Ross climbed out of the car again. “The radiator grill is bullet-proof. The engine is protected with plate. The rear window rises from the bottom, so you can operate a gun if you wanted to. And the tyres are filled with puncture-healing liquid which fills any holes immediately if a slug finds its way there. That cab is certainly a swell job for trouble.”
Duffy pushed his hat to the back of his head. “Yeah, I guess it’s right up my street. What you want for her, Ross?”
Ross scratched his bald head. “What you got, buddy?” he asked. “You done things for me in the past…”
Duffy said, “I’ll give you thirty bucks a week for her.”
Ross shook his head. “Too much,” he said. “I’ll take twenty.”
Duffy took forty dollars from his pocket-book and handed them over. “I’ll take her for a couple of weeks,” he said. “Fill her up, will you?”
Ross pushed the money into his trouser pocket. “She’s ready to go.”
Duffy opened the door and got in. “I’ll be seeing you, pal,” he said.
Ross put his fat face through the window frame. “Take it easy with the cannons,” he said anxiously. “They ain’t registered, but take it easy all the same.”
Duffy nodded at him and engaged the clutch. The Buick rolled out into the street. Duffy drove to his bank, cashed a cheque for a thousand dollars, checked his deposit and went back to the car again. With the thousand on him, and three thousand in the bank, he could last a little while, he thought.

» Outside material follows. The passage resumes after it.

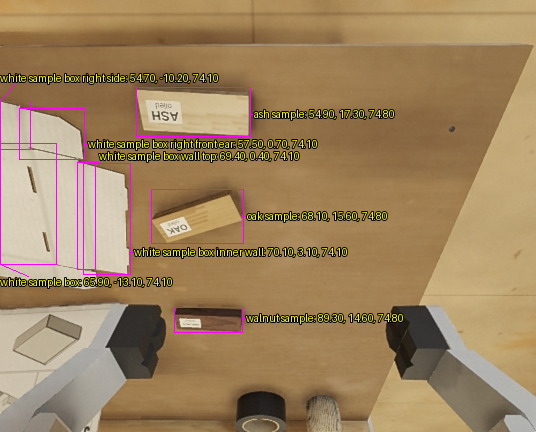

Olga was waiting for him at “Stud’s Parlour", a quiet little bar just off East 154th Street. When he drove up, she ran out and he pushed open the off door for her. She got in, and he had to lean over her to slam the door shut. “That’s stiff,” she said.
“It’s steel,” he grinned, pulling away from the kerb. “"This tub’s from Chi. They know how to build ’em there.”

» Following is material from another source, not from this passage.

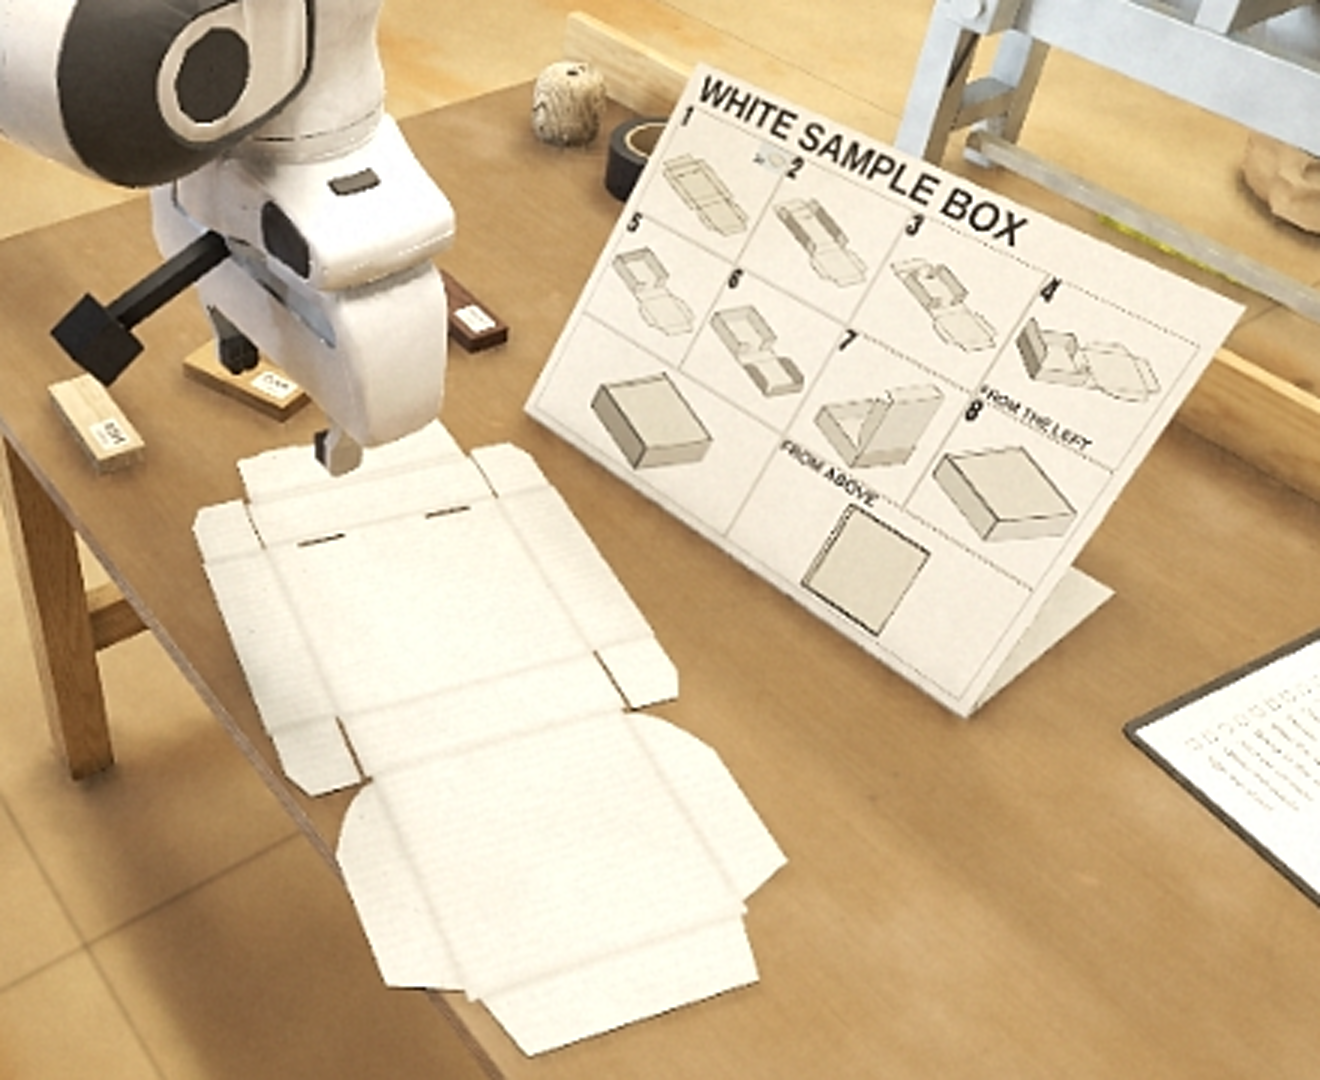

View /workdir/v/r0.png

She was silent for half a block, then she said, “You expecting trouble?”
“Trouble’ll blow up sooner or later in a racket like this. I like to be prepared for it.” He pushed the Buick past a big truck, then he said, “You ain’t going to get scared?”
She shook her head. “I don’t scare easily.” She put her neat gloved hand to her throat. She was wearing a high-neck blouse. “Your friends were swell,” she said as an afterthought.
Duffy nodded. “I’m a heel all right,” he said. “I told Alice I was seeing you on the train for your home.”
Olga said, “You couldn’t let them in on this?”
Duffy shook his head. “They’ve got each other. They don’t give a damn for money; why should they? It’s punks like you and me that ain’t got anchors that think money’s the tops.”
She shot a quick glance at him. “You’re not feeling sore?” she ventured.
Duffy shook his head again. “No, not sore. I’ve started this, so I’m finishing it. If I don’t get away with it, it don’t matter. If I do, well, I’ll spend what I get, and think I’m having a swell time.”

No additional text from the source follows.